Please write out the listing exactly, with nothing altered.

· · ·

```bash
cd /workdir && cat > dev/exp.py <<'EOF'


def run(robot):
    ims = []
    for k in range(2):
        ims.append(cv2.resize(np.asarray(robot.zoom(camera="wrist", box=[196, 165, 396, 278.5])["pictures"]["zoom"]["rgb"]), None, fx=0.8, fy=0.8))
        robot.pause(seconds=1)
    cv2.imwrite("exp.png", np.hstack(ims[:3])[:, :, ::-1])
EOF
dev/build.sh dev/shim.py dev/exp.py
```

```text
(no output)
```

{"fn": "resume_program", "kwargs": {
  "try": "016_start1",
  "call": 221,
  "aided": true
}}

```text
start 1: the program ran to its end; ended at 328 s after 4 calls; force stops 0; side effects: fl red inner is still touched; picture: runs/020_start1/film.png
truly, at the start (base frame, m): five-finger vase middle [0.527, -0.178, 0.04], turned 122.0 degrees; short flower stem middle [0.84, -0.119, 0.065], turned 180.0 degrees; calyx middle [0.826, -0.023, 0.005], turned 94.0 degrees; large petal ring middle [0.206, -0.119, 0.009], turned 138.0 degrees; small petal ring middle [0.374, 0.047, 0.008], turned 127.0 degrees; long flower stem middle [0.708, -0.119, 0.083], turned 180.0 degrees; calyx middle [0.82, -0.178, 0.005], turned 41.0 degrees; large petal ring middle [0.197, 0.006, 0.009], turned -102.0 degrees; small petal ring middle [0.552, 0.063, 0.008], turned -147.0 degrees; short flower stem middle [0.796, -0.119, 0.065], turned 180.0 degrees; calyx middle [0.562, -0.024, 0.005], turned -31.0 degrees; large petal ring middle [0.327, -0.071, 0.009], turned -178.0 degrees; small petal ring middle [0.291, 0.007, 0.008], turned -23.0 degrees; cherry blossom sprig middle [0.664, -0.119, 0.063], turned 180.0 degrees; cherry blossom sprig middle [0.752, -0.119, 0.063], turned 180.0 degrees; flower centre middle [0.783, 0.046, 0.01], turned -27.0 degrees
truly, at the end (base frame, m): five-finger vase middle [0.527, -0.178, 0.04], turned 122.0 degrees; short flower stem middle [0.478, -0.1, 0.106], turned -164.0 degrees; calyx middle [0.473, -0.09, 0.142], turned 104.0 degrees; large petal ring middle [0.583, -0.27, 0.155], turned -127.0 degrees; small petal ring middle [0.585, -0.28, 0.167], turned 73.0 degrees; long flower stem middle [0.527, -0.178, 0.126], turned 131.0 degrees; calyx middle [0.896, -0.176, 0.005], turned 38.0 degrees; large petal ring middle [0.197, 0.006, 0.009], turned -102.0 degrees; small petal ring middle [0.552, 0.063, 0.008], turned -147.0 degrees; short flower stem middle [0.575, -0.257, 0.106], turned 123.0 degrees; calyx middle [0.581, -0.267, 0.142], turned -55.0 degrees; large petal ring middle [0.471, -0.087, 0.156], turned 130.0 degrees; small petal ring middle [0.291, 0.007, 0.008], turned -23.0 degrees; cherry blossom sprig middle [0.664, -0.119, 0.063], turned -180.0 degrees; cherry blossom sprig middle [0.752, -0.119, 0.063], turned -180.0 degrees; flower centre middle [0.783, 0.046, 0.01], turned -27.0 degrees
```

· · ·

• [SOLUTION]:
```bash
cd /workdir && cat > dev/exp.py <<'EOF'


def run(robot):
    ims = []
    for k in range(2):
        ims.append(cv2.resize(np.asarray(robot.zoom(camera="wrist", box=[196, 165, 396, 278.5])["pictures"]["zoom"]["rgb"]), None, fx=0.8, fy=0.8))
        robot.pause(seconds=1)
    cv2.imwrite("exp.png", np.hstack(ims[:3])[:, :, ::-1])
EOF
dev/build.sh dev/shim.py dev/exp.py
```

```text
(no output)
```

{"fn": "resume_program", "kwargs": {
  "try": "016_start1",
  "call": 221,
  "aided": true
}}

```text
start 1: the program ran to its end; ended at 328 s after 4 calls; force stops 0; side effects: fl red inner is still touched; picture: runs/020_start1/film.png
truly, at the start (base frame, m): five-finger vase middle [0.527, -0.178, 0.04], turned 122.0 degrees; short flower stem middle [0.84, -0.119, 0.065], turned 180.0 degrees; calyx middle [0.826, -0.023, 0.005], turned 94.0 degrees; large petal ring middle [0.206, -0.119, 0.009], turned 138.0 degrees; small petal ring middle [0.374, 0.047, 0.008], turned 127.0 degrees; long flower stem middle [0.708, -0.119, 0.083], turned 180.0 degrees; calyx middle [0.82, -0.178, 0.005], turned 41.0 degrees; large petal ring middle [0.197, 0.006, 0.009], turned -102.0 degrees; small petal ring middle [0.552, 0.063, 0.008], turned -147.0 degrees; short flower stem middle [0.796, -0.119, 0.065], turned 180.0 degrees; calyx middle [0.562, -0.024, 0.005], turned -31.0 degrees; large petal ring middle [0.327, -0.071, 0.009], turned -178.0 degrees; small petal ring middle [0.291, 0.007, 0.008], turned -23.0 degrees; cherry blossom sprig middle [0.664, -0.119, 0.063], turned 180.0 degrees; cherry blossom sprig middle [0.752, -0.119, 0.063], turned 180.0 degrees; flower centre middle [0.783, 0.046, 0.01], turned -27.0 degrees
truly, at the end (base frame, m): five-finger vase middle [0.527, -0.178, 0.04], turned 122.0 degrees; short flower stem middle [0.478, -0.1, 0.106], turned -164.0 degrees; calyx middle [0.473, -0.09, 0.142], turned 104.0 degrees; large petal ring middle [0.583, -0.27, 0.155], turned -127.0 degrees; small petal ring middle [0.585, -0.28, 0.167], turned 73.0 degrees; long flower stem middle [0.527, -0.178, 0.126], turned 131.0 degrees; calyx middle [0.896, -0.176, 0.005], turned 38.0 degrees; large petal ring middle [0.197, 0.006, 0.009], turned -102.0 degrees; small petal ring middle [0.552, 0.063, 0.008], turned -147.0 degrees; short flower stem middle [0.575, -0.257, 0.106], turned 123.0 degrees; calyx middle [0.581, -0.267, 0.142], turned -55.0 degrees; large petal ring middle [0.471, -0.087, 0.156], turned 130.0 degrees; small petal ring middle [0.291, 0.007, 0.008], turned -23.0 degrees; cherry blossom sprig middle [0.664, -0.119, 0.063], turned -180.0 degrees; cherry blossom sprig middle [0.752, -0.119, 0.063], turned -180.0 degrees; flower centre middle [0.783, 0.046, 0.01], turned -27.0 degrees
```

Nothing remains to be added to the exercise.